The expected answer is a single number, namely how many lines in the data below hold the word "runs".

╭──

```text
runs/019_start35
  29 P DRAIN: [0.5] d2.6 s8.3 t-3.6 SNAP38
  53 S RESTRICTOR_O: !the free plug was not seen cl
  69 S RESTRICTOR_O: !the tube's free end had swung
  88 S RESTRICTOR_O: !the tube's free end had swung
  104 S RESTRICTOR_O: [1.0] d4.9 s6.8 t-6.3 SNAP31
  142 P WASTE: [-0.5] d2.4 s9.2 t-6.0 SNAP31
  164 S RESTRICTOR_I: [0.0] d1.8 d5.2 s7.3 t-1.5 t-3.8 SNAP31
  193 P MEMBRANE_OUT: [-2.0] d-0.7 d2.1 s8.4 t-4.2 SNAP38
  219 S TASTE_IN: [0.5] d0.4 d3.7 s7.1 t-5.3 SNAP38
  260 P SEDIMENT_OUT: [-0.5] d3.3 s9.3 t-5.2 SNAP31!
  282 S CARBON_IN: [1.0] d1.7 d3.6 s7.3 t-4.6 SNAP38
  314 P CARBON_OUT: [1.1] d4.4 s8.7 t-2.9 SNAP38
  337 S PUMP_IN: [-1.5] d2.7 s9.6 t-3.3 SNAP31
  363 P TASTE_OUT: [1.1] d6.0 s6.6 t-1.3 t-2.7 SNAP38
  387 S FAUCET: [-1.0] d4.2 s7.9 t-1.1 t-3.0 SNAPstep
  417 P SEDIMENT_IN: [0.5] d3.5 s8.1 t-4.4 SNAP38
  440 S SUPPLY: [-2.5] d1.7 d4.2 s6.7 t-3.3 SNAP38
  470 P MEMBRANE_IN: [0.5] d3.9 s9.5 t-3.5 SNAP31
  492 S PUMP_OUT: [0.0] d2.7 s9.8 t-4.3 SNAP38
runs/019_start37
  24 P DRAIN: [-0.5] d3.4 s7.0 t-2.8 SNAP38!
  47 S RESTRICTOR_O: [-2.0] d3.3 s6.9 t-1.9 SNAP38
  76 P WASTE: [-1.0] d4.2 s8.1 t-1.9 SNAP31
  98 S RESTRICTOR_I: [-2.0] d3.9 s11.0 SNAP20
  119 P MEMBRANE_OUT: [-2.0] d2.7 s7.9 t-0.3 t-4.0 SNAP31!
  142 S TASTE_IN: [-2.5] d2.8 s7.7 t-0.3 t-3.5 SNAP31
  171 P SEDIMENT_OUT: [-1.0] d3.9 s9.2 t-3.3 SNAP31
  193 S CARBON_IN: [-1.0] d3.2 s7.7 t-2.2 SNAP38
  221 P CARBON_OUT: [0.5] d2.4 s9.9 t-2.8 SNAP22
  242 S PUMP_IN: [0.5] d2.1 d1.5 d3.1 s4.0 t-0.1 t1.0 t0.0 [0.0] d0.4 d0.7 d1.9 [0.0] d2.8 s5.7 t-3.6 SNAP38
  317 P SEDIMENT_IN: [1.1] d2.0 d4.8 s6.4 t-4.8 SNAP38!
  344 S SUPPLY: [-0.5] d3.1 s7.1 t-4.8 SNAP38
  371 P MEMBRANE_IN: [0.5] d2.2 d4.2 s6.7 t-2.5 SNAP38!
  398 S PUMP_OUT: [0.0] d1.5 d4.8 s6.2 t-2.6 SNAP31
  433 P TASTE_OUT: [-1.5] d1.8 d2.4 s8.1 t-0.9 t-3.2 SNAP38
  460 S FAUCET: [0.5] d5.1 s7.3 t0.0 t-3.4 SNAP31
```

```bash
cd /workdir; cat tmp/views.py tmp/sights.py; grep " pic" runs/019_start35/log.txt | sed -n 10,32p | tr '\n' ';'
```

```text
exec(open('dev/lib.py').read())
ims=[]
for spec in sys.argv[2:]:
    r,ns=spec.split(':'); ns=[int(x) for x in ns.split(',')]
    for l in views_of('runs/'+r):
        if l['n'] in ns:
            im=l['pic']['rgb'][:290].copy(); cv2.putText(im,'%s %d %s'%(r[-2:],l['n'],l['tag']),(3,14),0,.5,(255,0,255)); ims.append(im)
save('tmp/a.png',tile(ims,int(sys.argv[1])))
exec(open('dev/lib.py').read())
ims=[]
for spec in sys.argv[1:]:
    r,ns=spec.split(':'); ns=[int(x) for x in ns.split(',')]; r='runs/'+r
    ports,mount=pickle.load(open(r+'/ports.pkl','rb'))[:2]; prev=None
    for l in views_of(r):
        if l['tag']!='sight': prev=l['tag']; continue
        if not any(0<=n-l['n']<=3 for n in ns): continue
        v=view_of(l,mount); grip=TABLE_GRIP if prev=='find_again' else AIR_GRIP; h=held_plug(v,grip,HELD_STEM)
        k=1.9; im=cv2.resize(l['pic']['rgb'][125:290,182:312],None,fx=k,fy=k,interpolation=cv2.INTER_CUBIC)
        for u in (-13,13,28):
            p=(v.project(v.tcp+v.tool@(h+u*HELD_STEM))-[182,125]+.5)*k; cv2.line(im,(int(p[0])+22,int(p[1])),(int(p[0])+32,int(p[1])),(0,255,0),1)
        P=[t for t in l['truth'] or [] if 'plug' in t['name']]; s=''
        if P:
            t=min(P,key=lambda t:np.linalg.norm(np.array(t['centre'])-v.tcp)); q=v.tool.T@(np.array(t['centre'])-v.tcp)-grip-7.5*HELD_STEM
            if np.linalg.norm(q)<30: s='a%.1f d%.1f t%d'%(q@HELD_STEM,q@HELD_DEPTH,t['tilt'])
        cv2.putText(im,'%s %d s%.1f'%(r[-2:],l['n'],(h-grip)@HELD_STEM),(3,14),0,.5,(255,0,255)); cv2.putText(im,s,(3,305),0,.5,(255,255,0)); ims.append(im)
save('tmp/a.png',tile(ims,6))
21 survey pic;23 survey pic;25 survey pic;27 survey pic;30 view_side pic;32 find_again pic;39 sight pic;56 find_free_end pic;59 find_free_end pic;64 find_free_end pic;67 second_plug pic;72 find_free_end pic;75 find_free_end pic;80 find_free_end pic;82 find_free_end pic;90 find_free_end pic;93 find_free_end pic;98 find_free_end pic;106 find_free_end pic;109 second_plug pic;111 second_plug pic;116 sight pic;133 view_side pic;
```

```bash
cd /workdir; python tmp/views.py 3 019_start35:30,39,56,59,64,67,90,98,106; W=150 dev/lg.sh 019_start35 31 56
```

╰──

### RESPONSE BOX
5